Para el Maestro no fue la muerte algo temido, ni aceptado solo por resignación, pues consejo e inspiración tuvo Martí en la muerte. A los niños, les dijo que la muerte no era tan fea, y de ella siempre esperó un beso.
Creyó siempre en la transmigración de las almas. Venía de un hogar católico, cultivado con devoción y quizá con severidad, aunque al parecer nunca le gustaron las iglesias. Apóstol en primer lugar de su propia suerte, desde el amanecer de su conciencia supo que viviría pocos años.
A sus hermanos muertos no solo les dedicó himnos ejemplares, sino que en la dimensión de aquellos quiso abrazarlos y escucharlos. No deja de ser admirable esa disposición de compartir ese mundo enigmático de los claustros de mármol.
Sin embargo, no deja de conmover que Martí consideró clara e inobjetablemente amiga y generosa a la muerte. La verdad del héroe, que en buena medida es el aserto de Cuba, es que “la razón, si quiere guiar, tiene que entrar en la caballería y morir para que la respeten los que saben morir”.
Pero que nadie lo dude. No era un suicida Martí, aunque el juicio de unas crónicas guerreras –siempre importantes—así lo crean.

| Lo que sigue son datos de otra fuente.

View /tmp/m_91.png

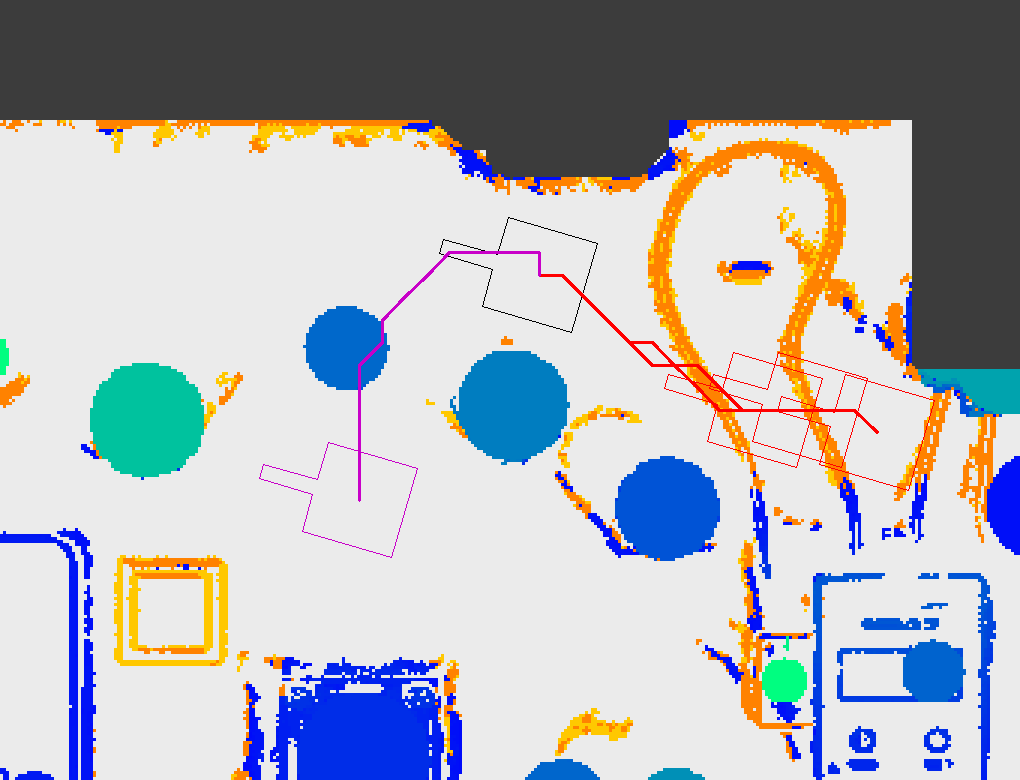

Es posible que el héroe pensara que ya era hora de morir, pero aún podía servir a este único corazón de nuestras repúblicas.
También, es impensable que invitara a la carga a un joven, para llevarlo deliberadamente a la muerte. Fue una catástrofe aquel domingo 19 de mayo de 1895, pero la muerte jamás hizo tanta lumbre de la palabra.